Eines davon entdeckt er eines Tages zufällig in einem Versteck im
Dachgeschoss: Elsa (Thomasin McKenzie), eine jüdische Freundin der verstorbenen Schwester. Ein großer Schock, schließlich sind in der Fantasie des Jungen alle Juden Monster und die erste Begegnung der beiden ist dann ähnlich eines Horrorfilms im Stile von „The Ring“inszeniert.
Das ist nur eine von vielen Referenzen – das Hitlerjugendcamp, bei dem sich Jojo zu Beginn des Films zu bewähren versucht, wirkt wie eine perverse Version des Pfadfinderlagers aus Andersons „Moonrise Kingdom“. Und als der Junge eifrig „Sieg Heil!“rufend durch die Straßen läuft, ertönt dazu der deutsche BeatlesSong „Komm gib mir Deine Hand“und es werden historische Aufnahmen von fanatisch jubelnden jungen Nazideutschen hineingeschnitten – der Hitler-Wahn als „Beatlemania“.
Doch gerade als sich solche Ideen und der Slapstick-Hitler abzunutzen beginnen, zeigt der Film, dass er auch zu emotionalem Tiefgang fähig ist und Charaktere wie der desillusionierte Hitlerjugend-Ausbilder Klenzendorf (Sam Rockwell) deutlich komplexer sind als ihre anfänglichen Auftritte vermuten lassen.

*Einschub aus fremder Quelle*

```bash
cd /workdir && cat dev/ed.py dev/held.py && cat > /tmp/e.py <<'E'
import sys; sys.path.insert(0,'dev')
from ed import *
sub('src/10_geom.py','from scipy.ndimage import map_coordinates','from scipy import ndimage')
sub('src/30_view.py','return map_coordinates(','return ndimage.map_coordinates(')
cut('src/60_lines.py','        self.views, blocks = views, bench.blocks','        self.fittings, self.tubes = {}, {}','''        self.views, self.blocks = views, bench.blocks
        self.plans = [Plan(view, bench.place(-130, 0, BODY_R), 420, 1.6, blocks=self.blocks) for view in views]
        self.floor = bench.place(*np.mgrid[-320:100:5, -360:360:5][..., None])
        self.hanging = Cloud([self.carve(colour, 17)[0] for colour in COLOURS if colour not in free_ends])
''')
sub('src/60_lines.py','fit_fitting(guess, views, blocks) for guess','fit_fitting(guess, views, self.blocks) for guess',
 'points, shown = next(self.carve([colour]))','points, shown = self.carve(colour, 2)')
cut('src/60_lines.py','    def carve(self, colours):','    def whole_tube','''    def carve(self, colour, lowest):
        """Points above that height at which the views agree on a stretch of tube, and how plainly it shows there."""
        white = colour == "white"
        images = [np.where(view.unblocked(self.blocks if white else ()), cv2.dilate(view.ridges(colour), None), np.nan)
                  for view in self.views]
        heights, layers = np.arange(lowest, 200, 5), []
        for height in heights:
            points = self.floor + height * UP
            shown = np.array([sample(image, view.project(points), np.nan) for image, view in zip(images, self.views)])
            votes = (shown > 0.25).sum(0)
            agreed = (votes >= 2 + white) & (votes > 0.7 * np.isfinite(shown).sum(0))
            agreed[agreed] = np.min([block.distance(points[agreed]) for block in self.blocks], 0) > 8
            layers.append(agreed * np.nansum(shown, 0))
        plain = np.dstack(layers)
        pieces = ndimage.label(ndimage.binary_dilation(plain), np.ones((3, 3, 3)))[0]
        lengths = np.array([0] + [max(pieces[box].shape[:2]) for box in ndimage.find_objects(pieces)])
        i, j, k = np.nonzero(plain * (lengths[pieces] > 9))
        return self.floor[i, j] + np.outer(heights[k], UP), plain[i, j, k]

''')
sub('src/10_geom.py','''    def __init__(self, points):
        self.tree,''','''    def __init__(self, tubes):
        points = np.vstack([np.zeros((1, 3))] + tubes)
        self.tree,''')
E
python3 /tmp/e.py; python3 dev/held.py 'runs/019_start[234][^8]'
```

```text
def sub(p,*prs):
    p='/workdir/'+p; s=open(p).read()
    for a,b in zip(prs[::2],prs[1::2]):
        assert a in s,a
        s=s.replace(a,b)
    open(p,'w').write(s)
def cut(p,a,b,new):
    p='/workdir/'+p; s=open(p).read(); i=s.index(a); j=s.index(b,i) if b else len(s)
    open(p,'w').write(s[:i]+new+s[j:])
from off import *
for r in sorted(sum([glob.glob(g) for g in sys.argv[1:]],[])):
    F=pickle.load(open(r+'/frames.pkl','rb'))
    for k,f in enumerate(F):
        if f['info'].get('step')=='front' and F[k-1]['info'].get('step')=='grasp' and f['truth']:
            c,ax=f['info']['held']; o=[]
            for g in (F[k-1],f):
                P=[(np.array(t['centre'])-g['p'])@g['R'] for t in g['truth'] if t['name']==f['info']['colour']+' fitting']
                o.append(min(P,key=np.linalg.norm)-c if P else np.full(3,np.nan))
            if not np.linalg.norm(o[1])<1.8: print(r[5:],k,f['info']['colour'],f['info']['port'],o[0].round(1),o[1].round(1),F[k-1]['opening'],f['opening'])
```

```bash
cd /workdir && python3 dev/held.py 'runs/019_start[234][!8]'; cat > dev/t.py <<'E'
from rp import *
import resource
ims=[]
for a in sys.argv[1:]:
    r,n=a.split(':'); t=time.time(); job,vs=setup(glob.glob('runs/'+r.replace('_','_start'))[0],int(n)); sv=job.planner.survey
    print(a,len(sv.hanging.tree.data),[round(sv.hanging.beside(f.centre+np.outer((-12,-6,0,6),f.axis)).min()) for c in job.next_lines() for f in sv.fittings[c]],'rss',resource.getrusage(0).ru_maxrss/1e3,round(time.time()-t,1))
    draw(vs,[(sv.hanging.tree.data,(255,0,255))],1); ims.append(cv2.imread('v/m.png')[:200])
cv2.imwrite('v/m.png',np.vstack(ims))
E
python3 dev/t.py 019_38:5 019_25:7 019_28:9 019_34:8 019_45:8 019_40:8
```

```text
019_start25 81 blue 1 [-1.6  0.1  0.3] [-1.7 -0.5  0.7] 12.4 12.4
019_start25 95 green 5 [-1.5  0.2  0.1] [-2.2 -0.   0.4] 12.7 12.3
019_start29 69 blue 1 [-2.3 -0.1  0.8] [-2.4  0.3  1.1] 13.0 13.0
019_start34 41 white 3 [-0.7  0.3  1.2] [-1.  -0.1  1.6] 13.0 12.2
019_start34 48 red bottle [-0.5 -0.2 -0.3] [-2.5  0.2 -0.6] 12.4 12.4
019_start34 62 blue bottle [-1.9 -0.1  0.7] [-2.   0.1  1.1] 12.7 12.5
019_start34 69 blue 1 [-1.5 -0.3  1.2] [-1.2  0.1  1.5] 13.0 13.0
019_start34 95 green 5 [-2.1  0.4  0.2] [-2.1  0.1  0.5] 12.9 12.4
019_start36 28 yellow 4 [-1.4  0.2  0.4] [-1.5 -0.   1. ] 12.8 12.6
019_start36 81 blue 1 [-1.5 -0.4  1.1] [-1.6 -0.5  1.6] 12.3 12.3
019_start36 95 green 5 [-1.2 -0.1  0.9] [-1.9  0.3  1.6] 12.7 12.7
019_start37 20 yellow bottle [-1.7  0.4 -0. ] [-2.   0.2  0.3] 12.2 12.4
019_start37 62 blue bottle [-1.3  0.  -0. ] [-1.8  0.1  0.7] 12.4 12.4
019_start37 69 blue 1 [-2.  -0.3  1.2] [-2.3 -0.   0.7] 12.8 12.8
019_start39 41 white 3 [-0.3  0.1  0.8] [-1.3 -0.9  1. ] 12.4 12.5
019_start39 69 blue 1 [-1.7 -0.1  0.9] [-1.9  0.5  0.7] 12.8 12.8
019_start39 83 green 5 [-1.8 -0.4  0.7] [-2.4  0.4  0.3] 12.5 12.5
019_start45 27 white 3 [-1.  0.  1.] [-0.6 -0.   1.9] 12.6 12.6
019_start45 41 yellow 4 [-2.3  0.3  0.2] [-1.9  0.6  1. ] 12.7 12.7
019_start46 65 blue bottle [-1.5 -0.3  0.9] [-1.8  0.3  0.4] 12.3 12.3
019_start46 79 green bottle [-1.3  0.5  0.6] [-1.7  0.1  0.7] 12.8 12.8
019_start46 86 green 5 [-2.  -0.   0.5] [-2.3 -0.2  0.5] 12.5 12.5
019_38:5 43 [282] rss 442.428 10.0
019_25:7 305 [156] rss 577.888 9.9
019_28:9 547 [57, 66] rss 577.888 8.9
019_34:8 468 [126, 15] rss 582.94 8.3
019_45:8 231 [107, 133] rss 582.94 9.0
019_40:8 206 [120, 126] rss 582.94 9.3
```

Dazu gesellen sich weitere Figuren wie Rebel Wilson als walkürenhafte Ausbilderin Fräulein Rahm, Stephen Merchant als beängstigend-schmieriger Gestapo-Offizier und der junge Archie Yates als Jojos zweitbester Freund (nach Hitler), eine absolute Entdeckung.
Somit ist der Film „Jojo Rabbit“weitaus mehr als nur eine Farce, sondern vielmehr auch eine beachtliche Geschichte über das Erwachsenwerden und die Fähigkeit zum eigenständigen Denken.
Die Oscar-Jury belohnte dieses Experiment, bei dem vieles hätte schief laufen können, mit sechs Nominierungen, darunter für den besten Film, das beste adaptierte Drehbuch und Johansson als beste Nebendarstellerin.
Regie: Taika Waititi, USA 2018, 108 Minuten, FSK: ab 12. Mit Roman Griffin Davis, Thomasin McKenzie, Scarlett Johansson.